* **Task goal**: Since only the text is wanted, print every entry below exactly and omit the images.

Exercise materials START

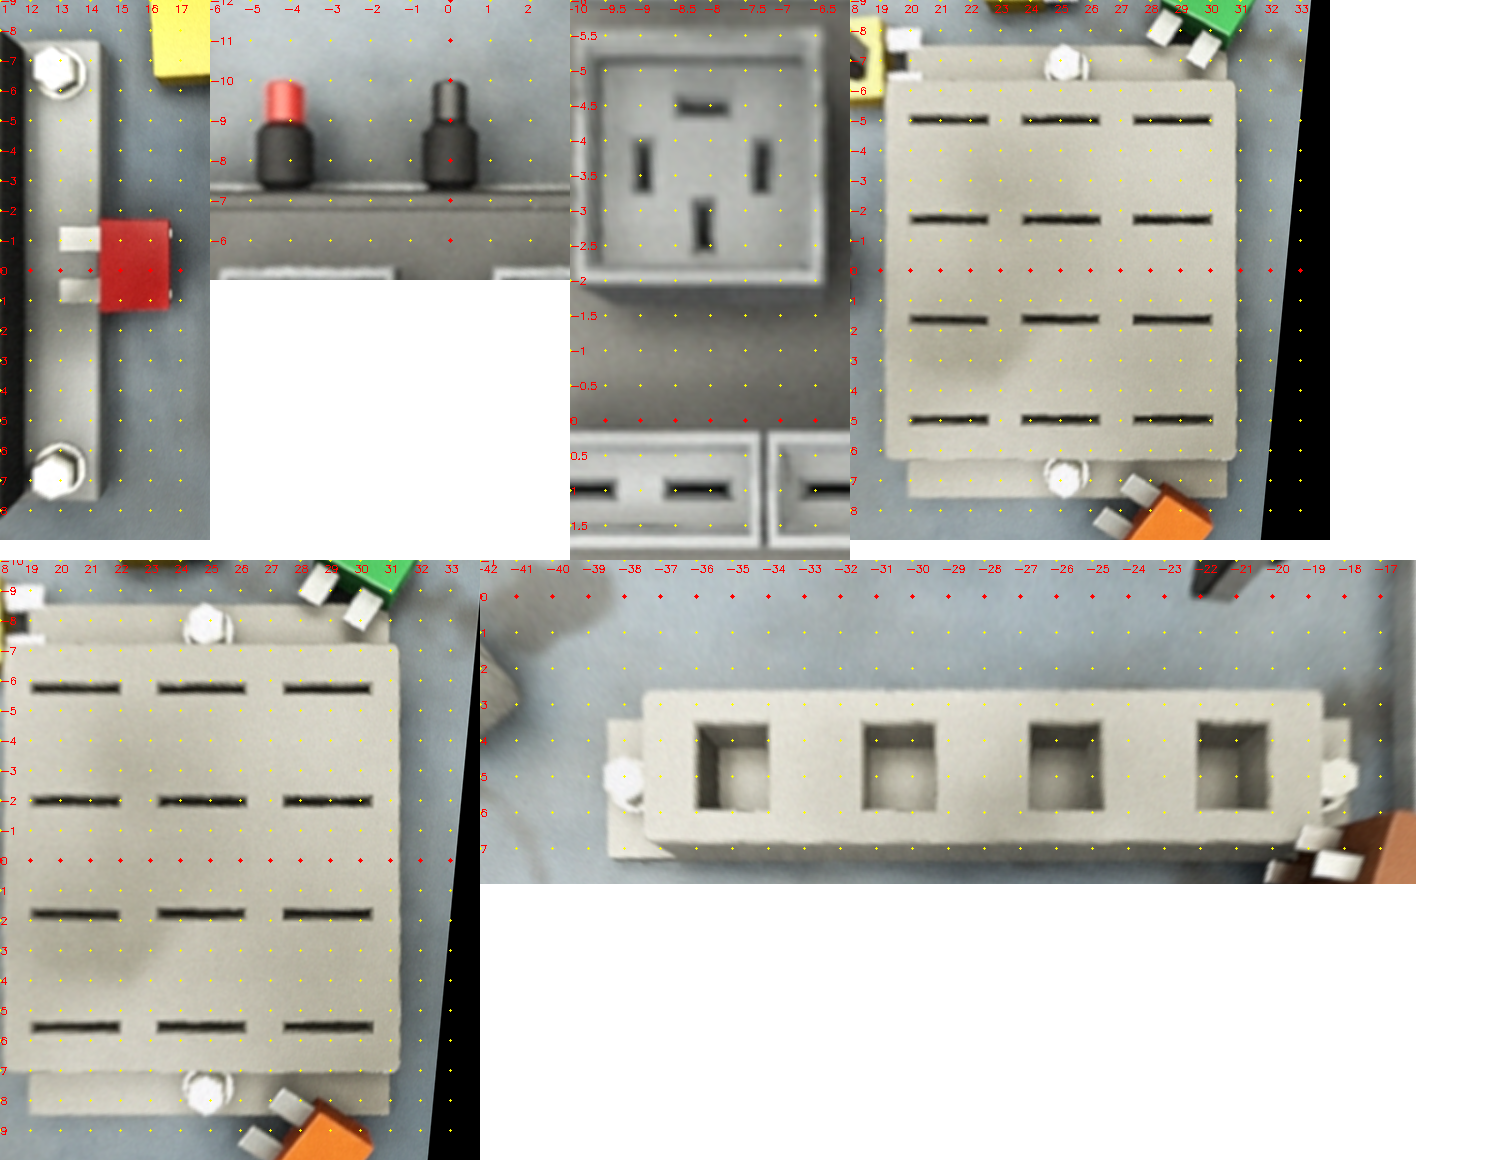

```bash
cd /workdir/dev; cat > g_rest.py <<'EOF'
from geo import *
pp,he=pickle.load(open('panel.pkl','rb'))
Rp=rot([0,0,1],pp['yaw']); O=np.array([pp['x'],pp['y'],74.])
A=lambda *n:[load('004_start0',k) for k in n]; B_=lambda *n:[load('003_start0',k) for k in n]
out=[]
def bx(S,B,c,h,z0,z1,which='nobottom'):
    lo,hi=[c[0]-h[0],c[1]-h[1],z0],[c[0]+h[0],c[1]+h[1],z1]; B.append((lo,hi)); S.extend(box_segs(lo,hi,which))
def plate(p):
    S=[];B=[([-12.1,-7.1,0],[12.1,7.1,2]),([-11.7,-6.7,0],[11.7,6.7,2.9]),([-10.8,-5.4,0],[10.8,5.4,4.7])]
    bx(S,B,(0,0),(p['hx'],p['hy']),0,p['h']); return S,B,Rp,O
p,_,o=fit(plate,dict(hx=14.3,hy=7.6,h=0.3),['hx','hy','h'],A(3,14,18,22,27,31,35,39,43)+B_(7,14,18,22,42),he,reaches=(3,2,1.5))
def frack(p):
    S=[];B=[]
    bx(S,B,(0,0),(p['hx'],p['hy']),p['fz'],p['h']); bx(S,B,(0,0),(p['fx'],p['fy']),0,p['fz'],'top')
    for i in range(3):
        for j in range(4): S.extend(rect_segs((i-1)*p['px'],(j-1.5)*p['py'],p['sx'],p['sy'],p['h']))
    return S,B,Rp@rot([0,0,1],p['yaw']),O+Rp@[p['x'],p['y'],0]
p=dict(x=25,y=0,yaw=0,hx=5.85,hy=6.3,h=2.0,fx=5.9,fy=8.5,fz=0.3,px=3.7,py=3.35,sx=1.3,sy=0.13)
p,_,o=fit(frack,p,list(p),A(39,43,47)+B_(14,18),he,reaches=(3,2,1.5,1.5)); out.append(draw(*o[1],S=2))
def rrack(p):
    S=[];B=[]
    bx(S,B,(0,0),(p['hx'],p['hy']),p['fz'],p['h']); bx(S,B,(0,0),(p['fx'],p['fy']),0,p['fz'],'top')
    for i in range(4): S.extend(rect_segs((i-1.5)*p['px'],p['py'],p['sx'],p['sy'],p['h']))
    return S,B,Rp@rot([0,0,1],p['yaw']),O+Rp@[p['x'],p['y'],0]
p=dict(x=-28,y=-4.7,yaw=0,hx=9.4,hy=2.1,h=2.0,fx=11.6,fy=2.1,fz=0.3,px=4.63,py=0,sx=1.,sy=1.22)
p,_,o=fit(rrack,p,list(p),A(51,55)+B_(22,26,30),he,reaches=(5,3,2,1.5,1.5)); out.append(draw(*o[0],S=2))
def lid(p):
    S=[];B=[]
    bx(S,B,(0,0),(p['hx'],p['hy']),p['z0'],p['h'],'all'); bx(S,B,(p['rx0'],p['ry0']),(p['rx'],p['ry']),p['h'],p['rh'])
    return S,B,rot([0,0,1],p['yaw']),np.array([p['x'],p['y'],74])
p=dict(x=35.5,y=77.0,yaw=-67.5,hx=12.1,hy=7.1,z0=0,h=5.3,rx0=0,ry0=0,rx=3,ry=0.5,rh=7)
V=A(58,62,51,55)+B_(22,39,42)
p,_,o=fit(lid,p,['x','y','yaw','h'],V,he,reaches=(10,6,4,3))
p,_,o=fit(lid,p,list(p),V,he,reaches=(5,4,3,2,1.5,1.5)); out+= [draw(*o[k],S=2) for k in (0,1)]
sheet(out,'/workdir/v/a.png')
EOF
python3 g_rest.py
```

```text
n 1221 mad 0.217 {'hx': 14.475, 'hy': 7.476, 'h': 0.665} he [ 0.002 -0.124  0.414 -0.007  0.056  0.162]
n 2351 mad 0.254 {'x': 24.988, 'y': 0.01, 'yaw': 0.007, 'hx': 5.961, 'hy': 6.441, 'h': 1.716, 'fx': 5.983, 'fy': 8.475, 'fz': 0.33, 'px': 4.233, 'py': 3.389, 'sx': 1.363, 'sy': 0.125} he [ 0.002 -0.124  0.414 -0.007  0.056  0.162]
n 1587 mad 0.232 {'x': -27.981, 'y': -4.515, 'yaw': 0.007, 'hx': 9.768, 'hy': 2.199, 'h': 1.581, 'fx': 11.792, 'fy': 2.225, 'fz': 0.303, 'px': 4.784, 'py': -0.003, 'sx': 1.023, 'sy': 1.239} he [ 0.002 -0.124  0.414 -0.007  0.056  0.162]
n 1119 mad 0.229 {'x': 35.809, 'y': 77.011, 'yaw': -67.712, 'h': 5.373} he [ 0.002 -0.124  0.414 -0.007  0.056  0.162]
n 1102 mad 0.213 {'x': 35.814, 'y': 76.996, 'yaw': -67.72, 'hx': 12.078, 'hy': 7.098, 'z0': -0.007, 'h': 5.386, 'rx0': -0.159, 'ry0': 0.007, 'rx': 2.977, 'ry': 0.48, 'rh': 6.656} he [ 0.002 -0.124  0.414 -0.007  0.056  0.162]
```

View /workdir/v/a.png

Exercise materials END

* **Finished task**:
```bash
cd /workdir/dev; cat > g_rest.py <<'EOF'
from geo import *
pp,he=pickle.load(open('panel.pkl','rb'))
Rp=rot([0,0,1],pp['yaw']); O=np.array([pp['x'],pp['y'],74.])
A=lambda *n:[load('004_start0',k) for k in n]; B_=lambda *n:[load('003_start0',k) for k in n]
out=[]
def bx(S,B,c,h,z0,z1,which='nobottom'):
    lo,hi=[c[0]-h[0],c[1]-h[1],z0],[c[0]+h[0],c[1]+h[1],z1]; B.append((lo,hi)); S.extend(box_segs(lo,hi,which))
def plate(p):
    S=[];B=[([-12.1,-7.1,0],[12.1,7.1,2]),([-11.7,-6.7,0],[11.7,6.7,2.9]),([-10.8,-5.4,0],[10.8,5.4,4.7])]
    bx(S,B,(0,0),(p['hx'],p['hy']),0,p['h']); return S,B,Rp,O
p,_,o=fit(plate,dict(hx=14.3,hy=7.6,h=0.3),['hx','hy','h'],A(3,14,18,22,27,31,35,39,43)+B_(7,14,18,22,42),he,reaches=(3,2,1.5))
def frack(p):
    S=[];B=[]
    bx(S,B,(0,0),(p['hx'],p['hy']),p['fz'],p['h']); bx(S,B,(0,0),(p['fx'],p['fy']),0,p['fz'],'top')
    for i in range(3):
        for j in range(4): S.extend(rect_segs((i-1)*p['px'],(j-1.5)*p['py'],p['sx'],p['sy'],p['h']))
    return S,B,Rp@rot([0,0,1],p['yaw']),O+Rp@[p['x'],p['y'],0]
p=dict(x=25,y=0,yaw=0,hx=5.85,hy=6.3,h=2.0,fx=5.9,fy=8.5,fz=0.3,px=3.7,py=3.35,sx=1.3,sy=0.13)
p,_,o=fit(frack,p,list(p),A(39,43,47)+B_(14,18),he,reaches=(3,2,1.5,1.5)); out.append(draw(*o[1],S=2))
def rrack(p):
    S=[];B=[]
    bx(S,B,(0,0),(p['hx'],p['hy']),p['fz'],p['h']); bx(S,B,(0,0),(p['fx'],p['fy']),0,p['fz'],'top')
    for i in range(4): S.extend(rect_segs((i-1.5)*p['px'],p['py'],p['sx'],p['sy'],p['h']))
    return S,B,Rp@rot([0,0,1],p['yaw']),O+Rp@[p['x'],p['y'],0]
p=dict(x=-28,y=-4.7,yaw=0,hx=9.4,hy=2.1,h=2.0,fx=11.6,fy=2.1,fz=0.3,px=4.63,py=0,sx=1.,sy=1.22)
p,_,o=fit(rrack,p,list(p),A(51,55)+B_(22,26,30),he,reaches=(5,3,2,1.5,1.5)); out.append(draw(*o[0],S=2))
def lid(p):
    S=[];B=[]
    bx(S,B,(0,0),(p['hx'],p['hy']),p['z0'],p['h'],'all'); bx(S,B,(p['rx0'],p['ry0']),(p['rx'],p['ry']),p['h'],p['rh'])
    return S,B,rot([0,0,1],p['yaw']),np.array([p['x'],p['y'],74])
p=dict(x=35.5,y=77.0,yaw=-67.5,hx=12.1,hy=7.1,z0=0,h=5.3,rx0=0,ry0=0,rx=3,ry=0.5,rh=7)
V=A(58,62,51,55)+B_(22,39,42)
p,_,o=fit(lid,p,['x','y','yaw','h'],V,he,reaches=(10,6,4,3))
p,_,o=fit(lid,p,list(p),V,he,reaches=(5,4,3,2,1.5,1.5)); out+= [draw(*o[k],S=2) for k in (0,1)]
sheet(out,'/workdir/v/a.png')
EOF
python3 g_rest.py
```

```text
n 1221 mad 0.217 {'hx': 14.475, 'hy': 7.476, 'h': 0.665} he [ 0.002 -0.124  0.414 -0.007  0.056  0.162]
n 2351 mad 0.254 {'x': 24.988, 'y': 0.01, 'yaw': 0.007, 'hx': 5.961, 'hy': 6.441, 'h': 1.716, 'fx': 5.983, 'fy': 8.475, 'fz': 0.33, 'px': 4.233, 'py': 3.389, 'sx': 1.363, 'sy': 0.125} he [ 0.002 -0.124  0.414 -0.007  0.056  0.162]
n 1587 mad 0.232 {'x': -27.981, 'y': -4.515, 'yaw': 0.007, 'hx': 9.768, 'hy': 2.199, 'h': 1.581, 'fx': 11.792, 'fy': 2.225, 'fz': 0.303, 'px': 4.784, 'py': -0.003, 'sx': 1.023, 'sy': 1.239} he [ 0.002 -0.124  0.414 -0.007  0.056  0.162]
n 1119 mad 0.229 {'x': 35.809, 'y': 77.011, 'yaw': -67.712, 'h': 5.373} he [ 0.002 -0.124  0.414 -0.007  0.056  0.162]
n 1102 mad 0.213 {'x': 35.814, 'y': 76.996, 'yaw': -67.72, 'hx': 12.078, 'hy': 7.098, 'z0': -0.007, 'h': 5.386, 'rx0': -0.159, 'ry0': 0.007, 'rx': 2.977, 'ry': 0.48, 'rh': 6.656} he [ 0.002 -0.124  0.414 -0.007  0.056  0.162]
```

View /workdir/v/a.png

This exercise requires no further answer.